Arrow-right Camera
The Spokesman-Review Newspaper
Spokane, Washington  Est. May 19, 1883

Friends of Minidoka pushes for education


Remnants of a military police station and reception building, shown in June 2006, stand at the entrance to the Minidoka Internment National Monument at Hunt, Idaho. Associated Press file photos
 (Associated Press file photos / The Spokesman-Review)
Jessie Bonner Associated Press

EDEN, Idaho – The farmland faces a skinny stretch of Hunt Road, rural fields that barely resemble the sagebrush-ridden piece of desert where Charles Coiner learned to drive as a teenager in Southern Idaho.

The state senator, a Republican from Twin Falls, grew up about 15 miles away from the site where Japanese-Americans were detained behind five miles of barbed wire during World War II, living in tarpaper-covered barracks at the Minidoka Relocation Center compound.

“Even driving by here as a kid,” he said, “nobody talked about it.”

Coiner revisited the site last month with a group of Centennial High School students on a field trip, the culmination of several weeks the students spent studying World War II internment camps such as Minidoka.

They found a broken-down root cellar and a few barracks, remnants of one of the darker chapters in Idaho history when the state hosted one of the largest of the 10 wartime camps the U.S. government built to detain Japanese-Americans.

Coiner is among those supporting early efforts by the Friends of Minidoka nonprofit group to bring a comprehensive history of the World War II internment camp into Idaho public schools.

Students are being taught little, if anything, about the history of the site and what took place there, said Friends of Minidoka board member Steve Thorson. “There isn’t a broad understanding of what happened,” he said.

The camps were created after President Franklin Roosevelt signed Executive Order No. 9066 on Feb. 19, 1942, which led to the declaration of the West Coast as a forbidden zone to those with at least one-sixteenth Japanese ancestry.

The organization was founded six years ago to preserve the history and advance education about the Minidoka site, which held an estimated 10,000 Japanese-Americans at one point and designated a national monument in 2001.
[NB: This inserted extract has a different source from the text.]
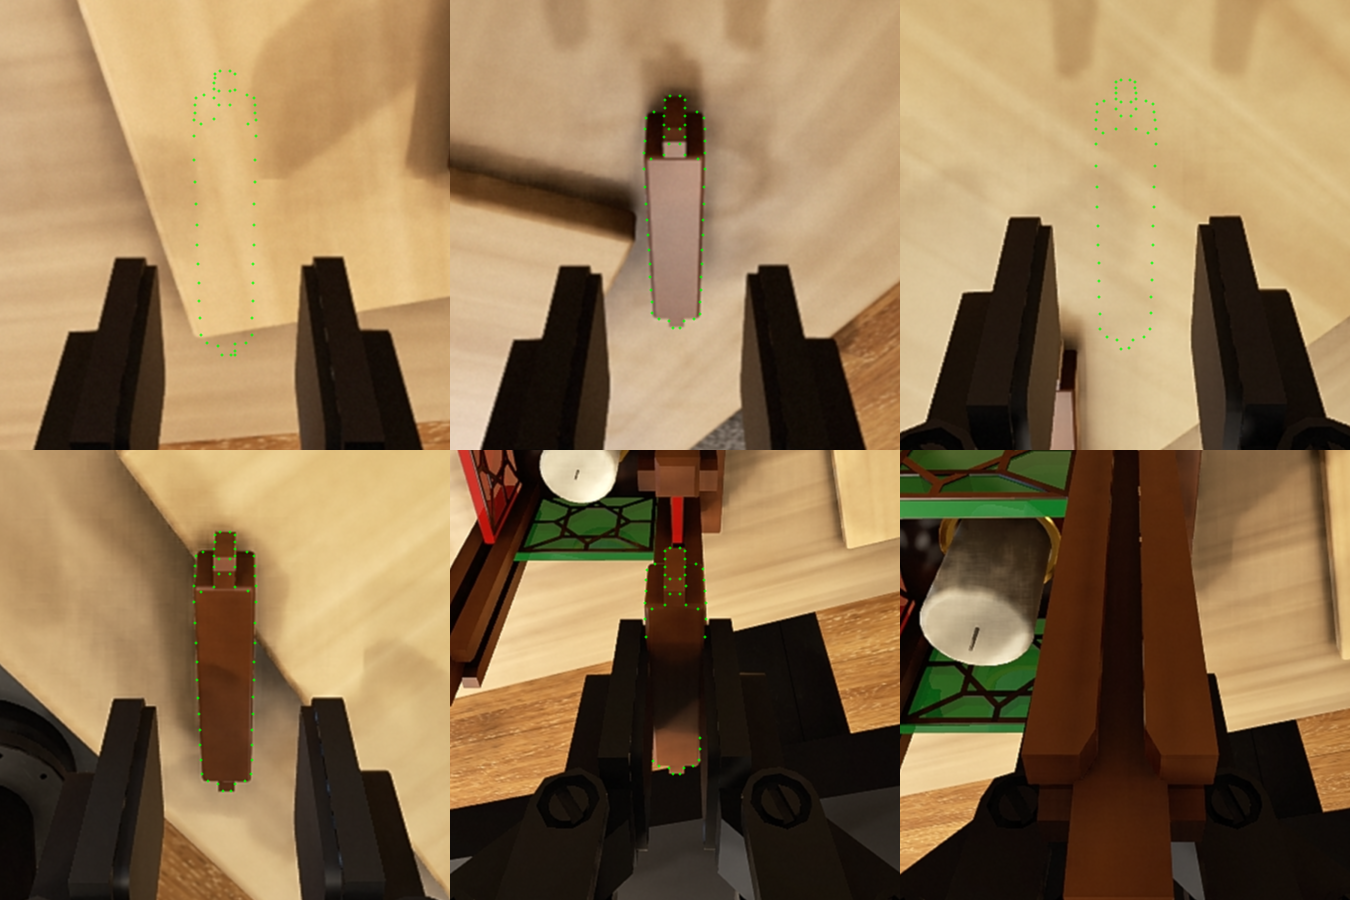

But the initiative to build a statewide curriculum based on the internment camp, a proposal the Idaho Department of Education has agreed to consider and former detainees support, could be complicated because the development of the monument is still in early stages.

Plans for a visitor center at Minidoka are targeted for 2010, said National Park Service education specialist Annette Rousseau. “That’s one of the difficulties of going out there,” she said. “There’s not a lot to see.”

The agency also works with various historical societies to preserve the stories of surviving Minidoka detainees, also a difficult task.

In the decades since their release, many Japanese-Americans remained largely silent about their experience in the camps, which operated in the western United States and Arkansas between 1942 and 1946.

“There was almost nothing about this in the history books,” said Robert Sims, a Boise State University emeritus professor who researched the camps extensively.

A program designed by Centennial High School teacher Gena Marker prompted the Friends of Minidoka to pitch a statewide version. Thorson said his proposal could be modeled after a similar curriculum adopted in Washington state.

Densho, a Seattle-based nonprofit founded to preserve the history of the camps, was awarded a state grant last year to build the Washington curriculum.

Thorson plans to hammer out the details of an Idaho curriculum with the state Department of Education, such as how much implementation would cost and how it would fit with statewide standards for history education.

“We’re willing to talk about it,” said department spokeswoman Melissa McGrath.

While the initiative is taking shape, initial steps to ensure students know what happened to Japanese-Americans during the war are necessary, said Oregon resident Joe Saito, 90, who fought in the mostly Japanese-American 442nd Regimental Combat Team during the war.

Saito came to Boise last month to meet the Centennial High School students. Because he was in the military, he was never detained like his family and the woman he would marry.

Teaching younger generations about what happened is the only way to ensure it never happens again, Saito said.

“It’s part of our history,” said Saito, “what one group of people in our country had to go through.”